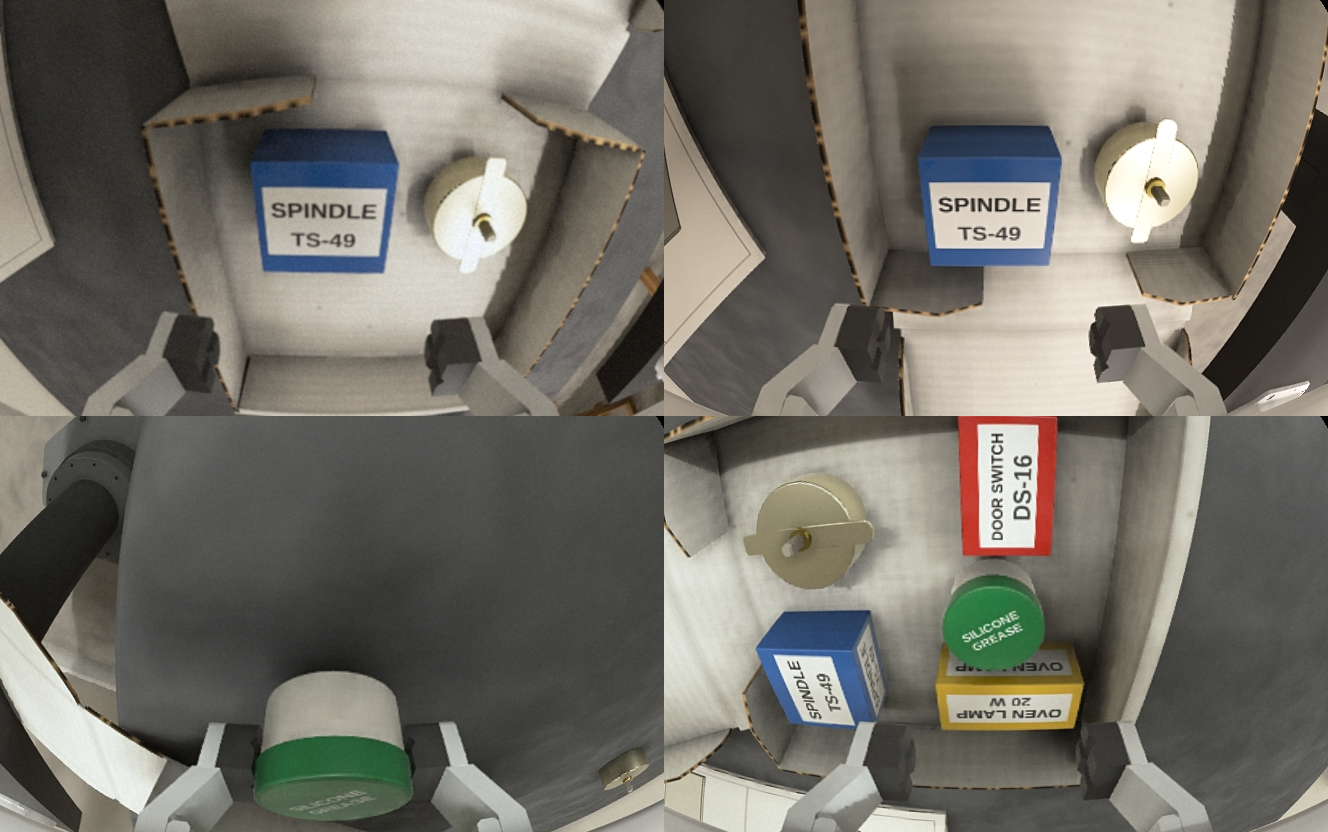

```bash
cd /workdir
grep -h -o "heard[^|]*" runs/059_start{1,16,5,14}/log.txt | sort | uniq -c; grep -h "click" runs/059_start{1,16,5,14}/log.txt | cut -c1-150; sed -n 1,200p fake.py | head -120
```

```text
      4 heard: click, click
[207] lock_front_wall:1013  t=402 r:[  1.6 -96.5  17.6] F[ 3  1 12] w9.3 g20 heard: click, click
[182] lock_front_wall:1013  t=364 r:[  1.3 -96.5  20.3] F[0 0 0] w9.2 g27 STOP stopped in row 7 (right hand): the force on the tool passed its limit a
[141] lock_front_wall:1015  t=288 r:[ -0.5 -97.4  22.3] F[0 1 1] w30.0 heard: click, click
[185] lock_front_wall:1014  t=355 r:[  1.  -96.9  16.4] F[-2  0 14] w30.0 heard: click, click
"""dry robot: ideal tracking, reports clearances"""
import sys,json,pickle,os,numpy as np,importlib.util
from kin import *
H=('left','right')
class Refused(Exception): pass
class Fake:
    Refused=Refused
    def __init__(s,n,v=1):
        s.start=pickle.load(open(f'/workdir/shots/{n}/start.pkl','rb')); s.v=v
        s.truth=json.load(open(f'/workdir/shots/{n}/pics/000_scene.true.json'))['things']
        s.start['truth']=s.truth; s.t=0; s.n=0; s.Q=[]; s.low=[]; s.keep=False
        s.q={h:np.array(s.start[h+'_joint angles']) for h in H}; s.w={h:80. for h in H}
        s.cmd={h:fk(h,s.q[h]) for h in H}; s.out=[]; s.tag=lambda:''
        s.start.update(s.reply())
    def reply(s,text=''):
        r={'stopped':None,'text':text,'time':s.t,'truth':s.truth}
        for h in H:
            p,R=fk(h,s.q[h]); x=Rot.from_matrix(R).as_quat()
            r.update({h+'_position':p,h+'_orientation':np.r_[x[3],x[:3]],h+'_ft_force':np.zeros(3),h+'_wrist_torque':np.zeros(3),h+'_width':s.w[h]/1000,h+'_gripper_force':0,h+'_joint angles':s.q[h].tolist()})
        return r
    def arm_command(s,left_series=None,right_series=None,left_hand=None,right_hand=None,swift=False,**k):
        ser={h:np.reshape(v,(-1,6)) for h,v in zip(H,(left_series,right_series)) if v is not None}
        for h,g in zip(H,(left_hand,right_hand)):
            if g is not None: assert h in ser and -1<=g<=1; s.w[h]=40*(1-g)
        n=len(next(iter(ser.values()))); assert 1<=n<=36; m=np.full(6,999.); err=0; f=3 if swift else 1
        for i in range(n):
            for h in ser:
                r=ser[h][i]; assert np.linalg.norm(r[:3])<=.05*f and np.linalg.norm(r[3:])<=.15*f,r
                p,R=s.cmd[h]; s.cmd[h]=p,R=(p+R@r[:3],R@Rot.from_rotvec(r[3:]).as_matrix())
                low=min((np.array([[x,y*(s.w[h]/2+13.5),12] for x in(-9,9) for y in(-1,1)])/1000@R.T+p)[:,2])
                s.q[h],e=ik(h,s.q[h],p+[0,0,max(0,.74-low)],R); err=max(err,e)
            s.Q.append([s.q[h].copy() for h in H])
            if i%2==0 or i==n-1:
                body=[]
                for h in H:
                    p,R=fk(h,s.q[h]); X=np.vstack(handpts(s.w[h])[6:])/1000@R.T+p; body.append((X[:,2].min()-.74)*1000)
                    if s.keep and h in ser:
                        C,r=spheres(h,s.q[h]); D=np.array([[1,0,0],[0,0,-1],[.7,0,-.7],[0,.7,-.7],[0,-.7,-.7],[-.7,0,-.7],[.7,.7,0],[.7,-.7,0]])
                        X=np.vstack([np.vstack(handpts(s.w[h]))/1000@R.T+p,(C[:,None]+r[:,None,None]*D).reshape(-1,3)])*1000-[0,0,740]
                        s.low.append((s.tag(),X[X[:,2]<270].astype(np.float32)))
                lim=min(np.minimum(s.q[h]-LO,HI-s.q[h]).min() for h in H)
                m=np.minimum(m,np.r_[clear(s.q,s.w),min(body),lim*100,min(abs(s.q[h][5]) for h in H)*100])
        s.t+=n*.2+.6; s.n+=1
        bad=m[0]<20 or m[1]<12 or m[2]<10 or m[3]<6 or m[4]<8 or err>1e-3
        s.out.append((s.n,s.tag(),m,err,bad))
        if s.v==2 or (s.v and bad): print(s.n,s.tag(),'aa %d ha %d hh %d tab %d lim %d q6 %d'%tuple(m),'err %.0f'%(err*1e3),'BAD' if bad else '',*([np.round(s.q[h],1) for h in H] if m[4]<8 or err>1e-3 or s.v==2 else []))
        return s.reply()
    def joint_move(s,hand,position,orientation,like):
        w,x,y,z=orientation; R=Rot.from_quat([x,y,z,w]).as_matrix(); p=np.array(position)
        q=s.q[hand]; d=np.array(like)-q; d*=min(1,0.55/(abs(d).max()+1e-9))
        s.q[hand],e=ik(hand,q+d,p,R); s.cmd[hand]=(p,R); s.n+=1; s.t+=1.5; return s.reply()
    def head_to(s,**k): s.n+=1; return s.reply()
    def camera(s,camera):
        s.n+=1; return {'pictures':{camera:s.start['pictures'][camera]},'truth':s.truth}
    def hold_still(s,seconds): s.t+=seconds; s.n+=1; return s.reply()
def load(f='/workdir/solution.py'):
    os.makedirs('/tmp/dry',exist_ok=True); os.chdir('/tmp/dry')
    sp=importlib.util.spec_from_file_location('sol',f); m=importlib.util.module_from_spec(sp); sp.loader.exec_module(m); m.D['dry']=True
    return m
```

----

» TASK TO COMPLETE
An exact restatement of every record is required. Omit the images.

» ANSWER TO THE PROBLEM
```bash
cd /workdir
grep -h -o "heard[^|]*" runs/059_start{1,16,5,14}/log.txt | sort | uniq -c; grep -h "click" runs/059_start{1,16,5,14}/log.txt | cut -c1-150; sed -n 1,200p fake.py | head -120
```

```text
      4 heard: click, click
[207] lock_front_wall:1013  t=402 r:[  1.6 -96.5  17.6] F[ 3  1 12] w9.3 g20 heard: click, click
[182] lock_front_wall:1013  t=364 r:[  1.3 -96.5  20.3] F[0 0 0] w9.2 g27 STOP stopped in row 7 (right hand): the force on the tool passed its limit a
[141] lock_front_wall:1015  t=288 r:[ -0.5 -97.4  22.3] F[0 1 1] w30.0 heard: click, click
[185] lock_front_wall:1014  t=355 r:[  1.  -96.9  16.4] F[-2  0 14] w30.0 heard: click, click
"""dry robot: ideal tracking, reports clearances"""
import sys,json,pickle,os,numpy as np,importlib.util
from kin import *
H=('left','right')
class Refused(Exception): pass
class Fake:
    Refused=Refused
    def __init__(s,n,v=1):
        s.start=pickle.load(open(f'/workdir/shots/{n}/start.pkl','rb')); s.v=v
        s.truth=json.load(open(f'/workdir/shots/{n}/pics/000_scene.true.json'))['things']
        s.start['truth']=s.truth; s.t=0; s.n=0; s.Q=[]; s.low=[]; s.keep=False
        s.q={h:np.array(s.start[h+'_joint angles']) for h in H}; s.w={h:80. for h in H}
        s.cmd={h:fk(h,s.q[h]) for h in H}; s.out=[]; s.tag=lambda:''
        s.start.update(s.reply())
    def reply(s,text=''):
        r={'stopped':None,'text':text,'time':s.t,'truth':s.truth}
        for h in H:
            p,R=fk(h,s.q[h]); x=Rot.from_matrix(R).as_quat()
            r.update({h+'_position':p,h+'_orientation':np.r_[x[3],x[:3]],h+'_ft_force':np.zeros(3),h+'_wrist_torque':np.zeros(3),h+'_width':s.w[h]/1000,h+'_gripper_force':0,h+'_joint angles':s.q[h].tolist()})
        return r
    def arm_command(s,left_series=None,right_series=None,left_hand=None,right_hand=None,swift=False,**k):
        ser={h:np.reshape(v,(-1,6)) for h,v in zip(H,(left_series,right_series)) if v is not None}
        for h,g in zip(H,(left_hand,right_hand)):
            if g is not None: assert h in ser and -1<=g<=1; s.w[h]=40*(1-g)
        n=len(next(iter(ser.values()))); assert 1<=n<=36; m=np.full(6,999.); err=0; f=3 if swift else 1
        for i in range(n):
            for h in ser:
                r=ser[h][i]; assert np.linalg.norm(r[:3])<=.05*f and np.linalg.norm(r[3:])<=.15*f,r
                p,R=s.cmd[h]; s.cmd[h]=p,R=(p+R@r[:3],R@Rot.from_rotvec(r[3:]).as_matrix())
                low=min((np.array([[x,y*(s.w[h]/2+13.5),12] for x in(-9,9) for y in(-1,1)])/1000@R.T+p)[:,2])
                s.q[h],e=ik(h,s.q[h],p+[0,0,max(0,.74-low)],R); err=max(err,e)
            s.Q.append([s.q[h].copy() for h in H])
            if i%2==0 or i==n-1:
                body=[]
                for h in H:
                    p,R=fk(h,s.q[h]); X=np.vstack(handpts(s.w[h])[6:])/1000@R.T+p; body.append((X[:,2].min()-.74)*1000)
                    if s.keep and h in ser:
                        C,r=spheres(h,s.q[h]); D=np.array([[1,0,0],[0,0,-1],[.7,0,-.7],[0,.7,-.7],[0,-.7,-.7],[-.7,0,-.7],[.7,.7,0],[.7,-.7,0]])
                        X=np.vstack([np.vstack(handpts(s.w[h]))/1000@R.T+p,(C[:,None]+r[:,None,None]*D).reshape(-1,3)])*1000-[0,0,740]
                        s.low.append((s.tag(),X[X[:,2]<270].astype(np.float32)))
                lim=min(np.minimum(s.q[h]-LO,HI-s.q[h]).min() for h in H)
                m=np.minimum(m,np.r_[clear(s.q,s.w),min(body),lim*100,min(abs(s.q[h][5]) for h in H)*100])
        s.t+=n*.2+.6; s.n+=1
        bad=m[0]<20 or m[1]<12 or m[2]<10 or m[3]<6 or m[4]<8 or err>1e-3
        s.out.append((s.n,s.tag(),m,err,bad))
        if s.v==2 or (s.v and bad): print(s.n,s.tag(),'aa %d ha %d hh %d tab %d lim %d q6 %d'%tuple(m),'err %.0f'%(err*1e3),'BAD' if bad else '',*([np.round(s.q[h],1) for h in H] if m[4]<8 or err>1e-3 or s.v==2 else []))
        return s.reply()
    def joint_move(s,hand,position,orientation,like):
        w,x,y,z=orientation; R=Rot.from_quat([x,y,z,w]).as_matrix(); p=np.array(position)
        q=s.q[hand]; d=np.array(like)-q; d*=min(1,0.55/(abs(d).max()+1e-9))
        s.q[hand],e=ik(hand,q+d,p,R); s.cmd[hand]=(p,R); s.n+=1; s.t+=1.5; return s.reply()
    def head_to(s,**k): s.n+=1; return s.reply()
    def camera(s,camera):
        s.n+=1; return {'pictures':{camera:s.start['pictures'][camera]},'truth':s.truth}
    def hold_still(s,seconds): s.t+=seconds; s.n+=1; return s.reply()
def load(f='/workdir/solution.py'):
    os.makedirs('/tmp/dry',exist_ok=True); os.chdir('/tmp/dry')
    sp=importlib.util.spec_from_file_location('sol',f); m=importlib.util.module_from_spec(sp); sp.loader.exec_module(m); m.D['dry']=True
    return m
```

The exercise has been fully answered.